That's why like 99 percent of humanity's effort is going, which means that if you're like part of the one percent or the point one percent who are looking for, like, really targeted opportunities, there's a lot of like there's a lot of money on the table that are great because it's because no other people are looking for it.

[00:36:26]

I think this is a really important point, actually, and this is kind of a misunderstanding that's kind of in the background of a lot of conversations about effective altruism. I think a lot of people hear the arguments that, you know, 8000 hours and other organizations make about the best way to help the world. And they're imagining kind of what you think everyone should do, whereas I think a lot of your advice is given from the perspective of like on the margin, like for, you know, next 100 people who wants to help the world.

[00:36:54]

What would be the best thing for them to do? Yeah, and that isn't necessarily the advice you would give if you were giving advice simultaneously to everyone on the planet, is that right?

[00:37:02]

Yeah, exactly. I mean, imagine that we said, oh, well, if you want to do a lot of good, you should become a surgeon. I mean, obviously be farcical if like all seven billion in the world of people in the world try to become surgeons. Now, that's all we're saying.
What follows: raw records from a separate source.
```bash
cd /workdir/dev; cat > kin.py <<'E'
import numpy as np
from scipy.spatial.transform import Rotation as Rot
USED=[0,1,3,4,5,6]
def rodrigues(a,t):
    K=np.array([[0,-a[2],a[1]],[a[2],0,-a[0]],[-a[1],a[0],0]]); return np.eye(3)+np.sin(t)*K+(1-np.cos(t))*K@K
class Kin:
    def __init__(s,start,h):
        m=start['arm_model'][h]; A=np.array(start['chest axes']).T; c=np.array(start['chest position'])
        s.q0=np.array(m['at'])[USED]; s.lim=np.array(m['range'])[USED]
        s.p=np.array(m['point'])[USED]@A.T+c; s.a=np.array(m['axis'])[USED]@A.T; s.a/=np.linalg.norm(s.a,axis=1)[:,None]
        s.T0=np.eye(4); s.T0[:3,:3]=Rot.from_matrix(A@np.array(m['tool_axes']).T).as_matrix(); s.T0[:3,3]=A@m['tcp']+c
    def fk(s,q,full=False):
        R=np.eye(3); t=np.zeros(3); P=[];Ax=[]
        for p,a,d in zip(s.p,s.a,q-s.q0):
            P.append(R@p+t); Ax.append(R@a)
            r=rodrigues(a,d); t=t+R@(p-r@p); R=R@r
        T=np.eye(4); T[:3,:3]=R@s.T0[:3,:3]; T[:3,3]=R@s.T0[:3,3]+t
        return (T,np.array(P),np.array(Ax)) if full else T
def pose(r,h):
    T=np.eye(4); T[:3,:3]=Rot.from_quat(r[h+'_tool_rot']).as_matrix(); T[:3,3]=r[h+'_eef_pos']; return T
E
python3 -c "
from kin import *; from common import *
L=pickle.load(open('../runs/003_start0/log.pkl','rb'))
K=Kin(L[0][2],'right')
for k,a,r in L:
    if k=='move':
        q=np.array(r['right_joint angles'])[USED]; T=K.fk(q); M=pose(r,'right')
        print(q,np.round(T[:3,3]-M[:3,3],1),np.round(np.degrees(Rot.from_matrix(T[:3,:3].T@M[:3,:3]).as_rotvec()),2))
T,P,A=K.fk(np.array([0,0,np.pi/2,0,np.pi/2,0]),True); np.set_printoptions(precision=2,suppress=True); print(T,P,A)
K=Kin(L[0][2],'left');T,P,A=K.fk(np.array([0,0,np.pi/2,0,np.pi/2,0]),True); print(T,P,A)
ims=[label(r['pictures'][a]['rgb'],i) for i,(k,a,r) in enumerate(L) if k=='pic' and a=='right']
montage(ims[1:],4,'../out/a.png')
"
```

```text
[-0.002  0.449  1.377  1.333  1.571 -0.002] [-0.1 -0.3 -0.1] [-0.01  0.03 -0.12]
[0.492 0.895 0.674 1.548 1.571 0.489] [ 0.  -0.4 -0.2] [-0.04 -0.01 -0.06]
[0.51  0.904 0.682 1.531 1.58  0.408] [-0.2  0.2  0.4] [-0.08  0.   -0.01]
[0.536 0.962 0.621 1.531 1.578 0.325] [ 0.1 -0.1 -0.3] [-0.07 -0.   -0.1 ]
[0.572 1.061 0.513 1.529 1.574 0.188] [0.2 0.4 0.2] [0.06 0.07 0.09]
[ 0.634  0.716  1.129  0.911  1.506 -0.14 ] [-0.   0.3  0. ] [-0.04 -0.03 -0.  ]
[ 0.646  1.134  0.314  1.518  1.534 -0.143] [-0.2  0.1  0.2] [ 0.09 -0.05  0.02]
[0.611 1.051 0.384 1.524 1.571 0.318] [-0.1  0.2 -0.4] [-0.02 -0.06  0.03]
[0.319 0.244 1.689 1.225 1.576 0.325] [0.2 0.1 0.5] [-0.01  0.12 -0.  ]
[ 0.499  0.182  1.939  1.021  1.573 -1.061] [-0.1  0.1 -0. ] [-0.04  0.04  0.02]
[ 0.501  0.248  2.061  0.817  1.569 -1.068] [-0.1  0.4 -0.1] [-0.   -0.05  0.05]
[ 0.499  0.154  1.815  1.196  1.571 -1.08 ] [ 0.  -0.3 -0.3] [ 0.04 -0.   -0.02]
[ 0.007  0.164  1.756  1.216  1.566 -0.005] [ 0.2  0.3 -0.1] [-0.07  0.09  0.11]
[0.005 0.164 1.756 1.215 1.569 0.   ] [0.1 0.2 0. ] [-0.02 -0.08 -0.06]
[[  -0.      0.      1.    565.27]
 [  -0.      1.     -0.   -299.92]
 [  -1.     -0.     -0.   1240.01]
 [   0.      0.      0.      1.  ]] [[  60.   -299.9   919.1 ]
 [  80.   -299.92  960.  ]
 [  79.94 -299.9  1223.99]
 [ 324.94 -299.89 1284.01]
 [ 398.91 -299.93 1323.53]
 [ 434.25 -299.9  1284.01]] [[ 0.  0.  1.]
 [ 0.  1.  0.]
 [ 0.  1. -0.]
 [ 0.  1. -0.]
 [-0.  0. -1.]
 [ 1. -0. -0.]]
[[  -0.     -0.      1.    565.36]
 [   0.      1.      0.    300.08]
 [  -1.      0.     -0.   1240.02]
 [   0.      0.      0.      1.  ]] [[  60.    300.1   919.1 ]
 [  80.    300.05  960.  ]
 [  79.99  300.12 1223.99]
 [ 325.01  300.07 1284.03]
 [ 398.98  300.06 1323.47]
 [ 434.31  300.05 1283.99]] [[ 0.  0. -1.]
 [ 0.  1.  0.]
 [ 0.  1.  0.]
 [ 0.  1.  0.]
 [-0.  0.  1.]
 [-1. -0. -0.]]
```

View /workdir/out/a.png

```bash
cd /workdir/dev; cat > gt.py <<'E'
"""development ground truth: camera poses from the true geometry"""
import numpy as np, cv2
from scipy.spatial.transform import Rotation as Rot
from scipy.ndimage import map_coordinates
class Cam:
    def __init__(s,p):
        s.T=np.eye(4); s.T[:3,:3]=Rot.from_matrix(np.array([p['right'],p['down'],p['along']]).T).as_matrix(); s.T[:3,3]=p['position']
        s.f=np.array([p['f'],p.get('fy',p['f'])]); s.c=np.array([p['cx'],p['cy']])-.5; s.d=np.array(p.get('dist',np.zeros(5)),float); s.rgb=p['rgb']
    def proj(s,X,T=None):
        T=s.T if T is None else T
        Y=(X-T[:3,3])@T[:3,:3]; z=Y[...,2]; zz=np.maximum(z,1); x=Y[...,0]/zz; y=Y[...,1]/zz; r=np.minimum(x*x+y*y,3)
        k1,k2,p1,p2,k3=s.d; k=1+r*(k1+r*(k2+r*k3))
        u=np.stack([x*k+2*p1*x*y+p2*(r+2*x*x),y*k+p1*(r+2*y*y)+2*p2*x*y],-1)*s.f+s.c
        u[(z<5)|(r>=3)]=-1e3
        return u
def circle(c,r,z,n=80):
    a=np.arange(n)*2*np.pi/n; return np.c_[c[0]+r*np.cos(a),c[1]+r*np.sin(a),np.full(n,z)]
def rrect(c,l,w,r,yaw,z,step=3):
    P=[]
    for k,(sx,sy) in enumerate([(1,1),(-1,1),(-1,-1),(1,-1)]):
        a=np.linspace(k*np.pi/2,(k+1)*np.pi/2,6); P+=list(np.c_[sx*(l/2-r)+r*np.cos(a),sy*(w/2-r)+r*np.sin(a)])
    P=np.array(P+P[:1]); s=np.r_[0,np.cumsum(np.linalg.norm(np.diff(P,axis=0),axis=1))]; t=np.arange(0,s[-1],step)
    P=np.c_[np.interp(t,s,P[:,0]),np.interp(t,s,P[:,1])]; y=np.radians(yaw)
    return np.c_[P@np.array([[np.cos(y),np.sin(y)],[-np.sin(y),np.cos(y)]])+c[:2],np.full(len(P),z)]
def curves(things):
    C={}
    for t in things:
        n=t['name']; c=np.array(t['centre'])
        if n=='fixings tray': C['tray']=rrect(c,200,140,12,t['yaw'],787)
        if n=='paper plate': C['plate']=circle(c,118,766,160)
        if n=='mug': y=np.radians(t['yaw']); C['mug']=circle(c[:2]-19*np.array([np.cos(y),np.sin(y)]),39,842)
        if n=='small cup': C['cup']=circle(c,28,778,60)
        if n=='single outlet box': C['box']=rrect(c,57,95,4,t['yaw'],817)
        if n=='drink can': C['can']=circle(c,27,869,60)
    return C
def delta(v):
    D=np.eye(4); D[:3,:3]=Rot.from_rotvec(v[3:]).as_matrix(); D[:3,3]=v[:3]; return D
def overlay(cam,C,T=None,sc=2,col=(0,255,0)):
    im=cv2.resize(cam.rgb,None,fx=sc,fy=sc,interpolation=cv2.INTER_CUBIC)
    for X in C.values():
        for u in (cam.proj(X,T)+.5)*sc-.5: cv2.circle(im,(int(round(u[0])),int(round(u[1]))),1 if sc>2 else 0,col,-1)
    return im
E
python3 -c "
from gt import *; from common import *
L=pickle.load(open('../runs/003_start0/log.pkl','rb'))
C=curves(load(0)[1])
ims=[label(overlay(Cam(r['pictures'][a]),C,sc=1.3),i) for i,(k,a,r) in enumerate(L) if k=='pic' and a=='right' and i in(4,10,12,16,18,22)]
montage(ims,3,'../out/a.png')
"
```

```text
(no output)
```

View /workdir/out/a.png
We're just saying it would be good to have unimaginably good to, like, add some more surgeons relative to everything else.

[00:37:16]

So relative to what that person might have done otherwise, this might just be too, like, hard to answer off the cuff. But if you could wave a magic wand and cause some percentage of the world to follow 80000 hours career advice, what would that percentage be? Oh, interesting.

[00:37:33]

Well, weather advice has to be kind of constant, like so we can't make it any more like any more broader than it is now or like, oh, I can't change it as the people.

[00:37:42]

Right. Yeah.

[00:37:42]

I mean if we could change it as we went outside, but maybe like 50 percent focus on that risk aversion thing. But I guess the advice as it is now, maybe like one in 100, one in a thousand, something like that.

[00:37:54]

Oh, OK. And would you like select a particular like let's say you could filter for some characteristics. What would what's like the group of people that you would want to follow 80000 words, advice.

[00:38:04]

I guess it's like people who are analytical, kind of cautious, curious, trying to be very informed, like care about not just, you know, going ahead with it, with their own intuitions, without listening to other people at all. Yeah, yeah. I guess some of the criteria that are really important. I mean, one thing is we think it's like very possible to go into the into the trying to solve the problems that we're very concerned about and cause harm.

[00:38:26]

So we're like we've written we wrote this article last year about, you know, various ways you can accidentally cause cause harm in your career. And I think people who are like have a very, like running and break things mentality actually like might well going to make things worse in a lot of these areas. They're like very fragile problems to be to be dealing with.

[00:38:43]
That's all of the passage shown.